Indeed, this biography reveals God to have a multiple personality which like Hamlet (the comparison is continually drawn) is full of tension and conflict, at once creative, destructive, subtle and naive (“God is no saint, strange to say”). Appreciating the Bible as a literary art (its plot, drama, action, character, emotion and development) he concludes that he has “placed the Biblical mirror, cleansed and polished, in the reader’s hands”.

What readers see is a reassuring reflection of their own Western personality in the original image of God. We are, Jack writes, “immigrants from the past”. God is the Divine Actor whose semi-autobiographical account of himself in the Bible is the past from which we stem. (“His is the restless breathing we still hear in our sleep.”) This is a long book, written in an elegant and impressionistic style suited to its artistic critique. It is not uninteresting. But it is platitudinous and false. The author is American, obsessed by introspection, even psychoanalysis. He seems to be dismissing the rest of the world when he writes: “Uncomplicated, simple people who know who they are without struggle . . . and fall short of the ideal . . . in the West we do not imitate them.”

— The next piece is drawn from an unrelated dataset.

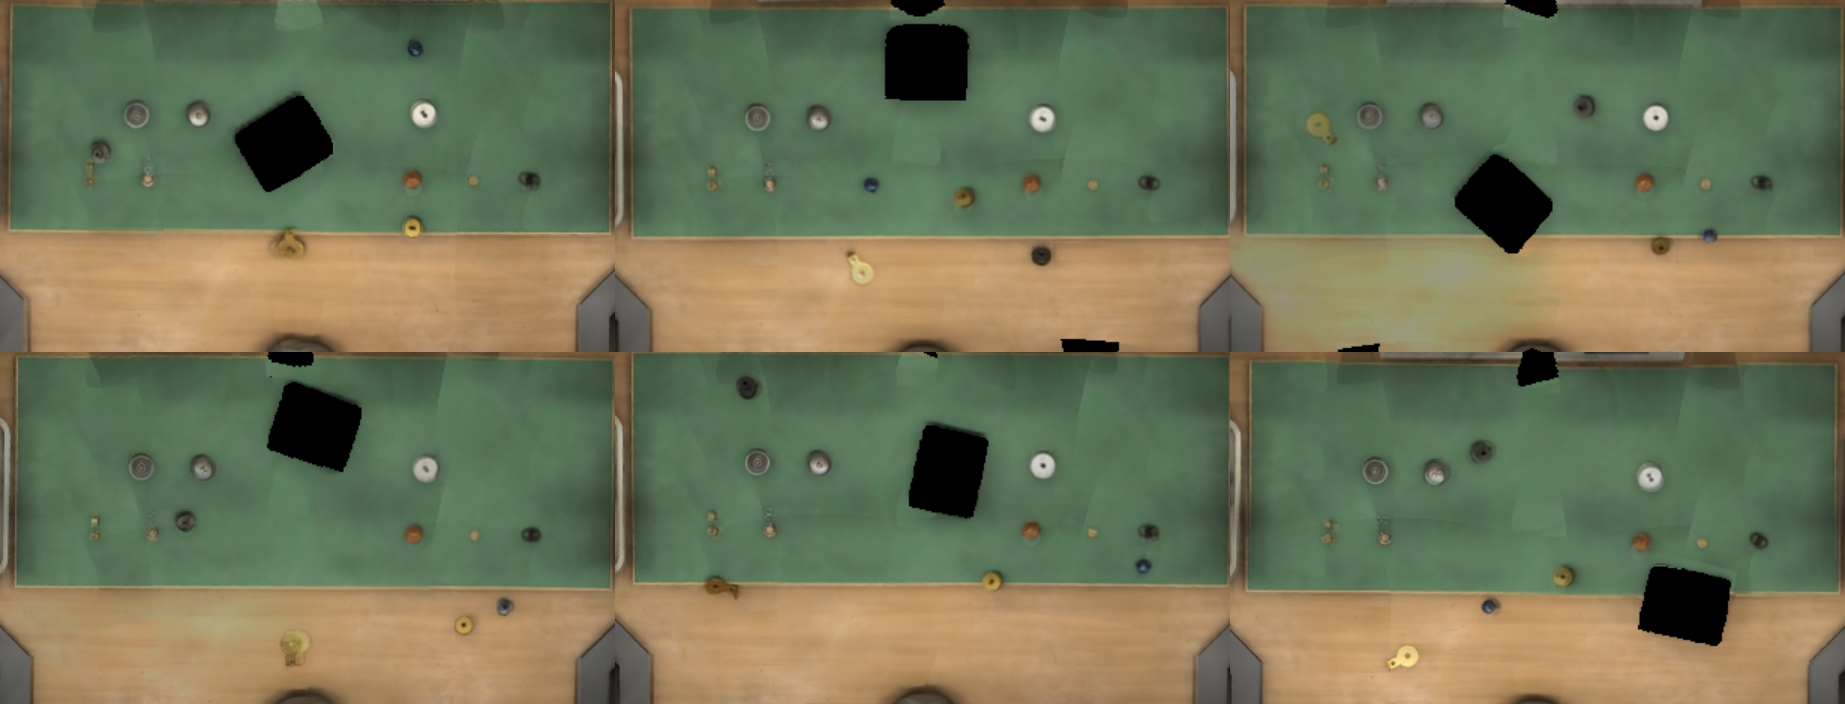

Miles obviously responds to drama and the fact that he was once a Jesuit, but is now married, probably answers for his interest in personality conflict. Other than proclaiming that God is the major protagonist of all literature and reflecting the American desire for couch therapy, this original book has little theological significance. I would even dispute with him that God is the divine actor Having read God’s biography, God is still no match for Hamlet.